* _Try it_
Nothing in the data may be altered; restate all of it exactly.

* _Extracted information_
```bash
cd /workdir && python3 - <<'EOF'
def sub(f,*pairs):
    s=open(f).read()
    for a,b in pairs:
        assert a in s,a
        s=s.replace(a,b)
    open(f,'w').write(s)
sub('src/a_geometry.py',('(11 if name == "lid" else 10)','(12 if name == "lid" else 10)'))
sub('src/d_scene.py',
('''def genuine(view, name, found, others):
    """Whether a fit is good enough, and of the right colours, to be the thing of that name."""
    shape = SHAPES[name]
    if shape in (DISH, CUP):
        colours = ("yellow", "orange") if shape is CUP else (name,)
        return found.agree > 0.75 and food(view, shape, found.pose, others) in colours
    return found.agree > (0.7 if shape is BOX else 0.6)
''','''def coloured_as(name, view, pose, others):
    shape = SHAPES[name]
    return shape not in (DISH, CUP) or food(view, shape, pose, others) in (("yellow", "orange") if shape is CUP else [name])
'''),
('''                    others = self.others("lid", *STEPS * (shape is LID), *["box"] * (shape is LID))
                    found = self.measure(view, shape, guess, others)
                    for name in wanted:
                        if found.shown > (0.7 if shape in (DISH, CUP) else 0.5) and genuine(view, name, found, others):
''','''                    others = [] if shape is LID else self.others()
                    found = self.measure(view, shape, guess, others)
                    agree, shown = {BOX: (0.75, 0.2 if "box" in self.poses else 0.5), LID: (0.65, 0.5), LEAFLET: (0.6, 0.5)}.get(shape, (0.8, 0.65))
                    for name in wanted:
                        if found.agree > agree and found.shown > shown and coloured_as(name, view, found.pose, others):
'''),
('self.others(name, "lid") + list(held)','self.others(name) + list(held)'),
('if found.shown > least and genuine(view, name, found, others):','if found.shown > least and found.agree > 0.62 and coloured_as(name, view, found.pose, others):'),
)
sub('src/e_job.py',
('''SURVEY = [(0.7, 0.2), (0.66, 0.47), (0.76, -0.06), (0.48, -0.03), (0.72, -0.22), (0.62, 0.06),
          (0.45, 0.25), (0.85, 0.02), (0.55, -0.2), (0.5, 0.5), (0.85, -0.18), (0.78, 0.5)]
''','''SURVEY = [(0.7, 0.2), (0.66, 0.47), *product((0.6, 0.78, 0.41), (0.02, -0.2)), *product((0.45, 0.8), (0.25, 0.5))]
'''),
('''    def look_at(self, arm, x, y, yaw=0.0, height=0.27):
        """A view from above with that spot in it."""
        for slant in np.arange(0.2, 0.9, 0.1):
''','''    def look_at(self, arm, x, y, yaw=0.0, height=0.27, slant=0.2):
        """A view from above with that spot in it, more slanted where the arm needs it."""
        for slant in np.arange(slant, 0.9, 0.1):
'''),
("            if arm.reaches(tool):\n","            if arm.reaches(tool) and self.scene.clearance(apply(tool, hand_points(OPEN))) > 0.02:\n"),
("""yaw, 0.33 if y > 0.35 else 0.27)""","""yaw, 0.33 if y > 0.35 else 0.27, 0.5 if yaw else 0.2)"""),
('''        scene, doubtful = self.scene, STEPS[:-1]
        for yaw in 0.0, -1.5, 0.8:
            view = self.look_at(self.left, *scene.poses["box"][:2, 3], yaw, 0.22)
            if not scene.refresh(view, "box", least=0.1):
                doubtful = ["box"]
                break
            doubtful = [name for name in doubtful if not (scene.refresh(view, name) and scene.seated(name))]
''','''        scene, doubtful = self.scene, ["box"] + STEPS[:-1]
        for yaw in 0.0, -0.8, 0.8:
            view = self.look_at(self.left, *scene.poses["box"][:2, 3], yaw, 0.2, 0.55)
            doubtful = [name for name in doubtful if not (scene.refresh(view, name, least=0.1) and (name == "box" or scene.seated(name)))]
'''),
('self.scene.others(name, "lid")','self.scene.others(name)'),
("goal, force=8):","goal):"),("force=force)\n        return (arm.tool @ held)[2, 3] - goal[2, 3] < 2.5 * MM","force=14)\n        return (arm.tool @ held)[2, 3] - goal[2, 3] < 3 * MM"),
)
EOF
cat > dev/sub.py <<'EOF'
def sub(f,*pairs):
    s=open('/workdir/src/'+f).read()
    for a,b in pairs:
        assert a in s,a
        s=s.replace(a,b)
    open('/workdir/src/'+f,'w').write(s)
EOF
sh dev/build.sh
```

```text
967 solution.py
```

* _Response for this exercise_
```bash
cd /workdir && python3 - <<'EOF'
def sub(f,*pairs):
    s=open(f).read()
    for a,b in pairs:
        assert a in s,a
        s=s.replace(a,b)
    open(f,'w').write(s)
sub('src/a_geometry.py',('(11 if name == "lid" else 10)','(12 if name == "lid" else 10)'))
sub('src/d_scene.py',
('''def genuine(view, name, found, others):
    """Whether a fit is good enough, and of the right colours, to be the thing of that name."""
    shape = SHAPES[name]
    if shape in (DISH, CUP):
        colours = ("yellow", "orange") if shape is CUP else (name,)
        return found.agree > 0.75 and food(view, shape, found.pose, others) in colours
    return found.agree > (0.7 if shape is BOX else 0.6)
''','''def coloured_as(name, view, pose, others):
    shape = SHAPES[name]
    return shape not in (DISH, CUP) or food(view, shape, pose, others) in (("yellow", "orange") if shape is CUP else [name])
'''),
('''                    others = self.others("lid", *STEPS * (shape is LID), *["box"] * (shape is LID))
                    found = self.measure(view, shape, guess, others)
                    for name in wanted:
                        if found.shown > (0.7 if shape in (DISH, CUP) else 0.5) and genuine(view, name, found, others):
''','''                    others = [] if shape is LID else self.others()
                    found = self.measure(view, shape, guess, others)
                    agree, shown = {BOX: (0.75, 0.2 if "box" in self.poses else 0.5), LID: (0.65, 0.5), LEAFLET: (0.6, 0.5)}.get(shape, (0.8, 0.65))
                    for name in wanted:
                        if found.agree > agree and found.shown > shown and coloured_as(name, view, found.pose, others):
'''),
('self.others(name, "lid") + list(held)','self.others(name) + list(held)'),
('if found.shown > least and genuine(view, name, found, others):','if found.shown > least and found.agree > 0.62 and coloured_as(name, view, found.pose, others):'),
)
sub('src/e_job.py',
('''SURVEY = [(0.7, 0.2), (0.66, 0.47), (0.76, -0.06), (0.48, -0.03), (0.72, -0.22), (0.62, 0.06),
          (0.45, 0.25), (0.85, 0.02), (0.55, -0.2), (0.5, 0.5), (0.85, -0.18), (0.78, 0.5)]
''','''SURVEY = [(0.7, 0.2), (0.66, 0.47), *product((0.6, 0.78, 0.41), (0.02, -0.2)), *product((0.45, 0.8), (0.25, 0.5))]
'''),
('''    def look_at(self, arm, x, y, yaw=0.0, height=0.27):
        """A view from above with that spot in it."""
        for slant in np.arange(0.2, 0.9, 0.1):
''','''    def look_at(self, arm, x, y, yaw=0.0, height=0.27, slant=0.2):
        """A view from above with that spot in it, more slanted where the arm needs it."""
        for slant in np.arange(slant, 0.9, 0.1):
'''),
("            if arm.reaches(tool):\n","            if arm.reaches(tool) and self.scene.clearance(apply(tool, hand_points(OPEN))) > 0.02:\n"),
("""yaw, 0.33 if y > 0.35 else 0.27)""","""yaw, 0.33 if y > 0.35 else 0.27, 0.5 if yaw else 0.2)"""),
('''        scene, doubtful = self.scene, STEPS[:-1]
        for yaw in 0.0, -1.5, 0.8:
            view = self.look_at(self.left, *scene.poses["box"][:2, 3], yaw, 0.22)
            if not scene.refresh(view, "box", least=0.1):
                doubtful = ["box"]
                break
            doubtful = [name for name in doubtful if not (scene.refresh(view, name) and scene.seated(name))]
''','''        scene, doubtful = self.scene, ["box"] + STEPS[:-1]
        for yaw in 0.0, -0.8, 0.8:
            view = self.look_at(self.left, *scene.poses["box"][:2, 3], yaw, 0.2, 0.55)
            doubtful = [name for name in doubtful if not (scene.refresh(view, name, least=0.1) and (name == "box" or scene.seated(name)))]
'''),
('self.scene.others(name, "lid")','self.scene.others(name)'),
("goal, force=8):","goal):"),("force=force)\n        return (arm.tool @ held)[2, 3] - goal[2, 3] < 2.5 * MM","force=14)\n        return (arm.tool @ held)[2, 3] - goal[2, 3] < 3 * MM"),
)
EOF
cat > dev/sub.py <<'EOF'
def sub(f,*pairs):
    s=open('/workdir/src/'+f).read()
    for a,b in pairs:
        assert a in s,a
        s=s.replace(a,b)
    open('/workdir/src/'+f,'w').write(s)
EOF
sh dev/build.sh
```

```text
967 solution.py
```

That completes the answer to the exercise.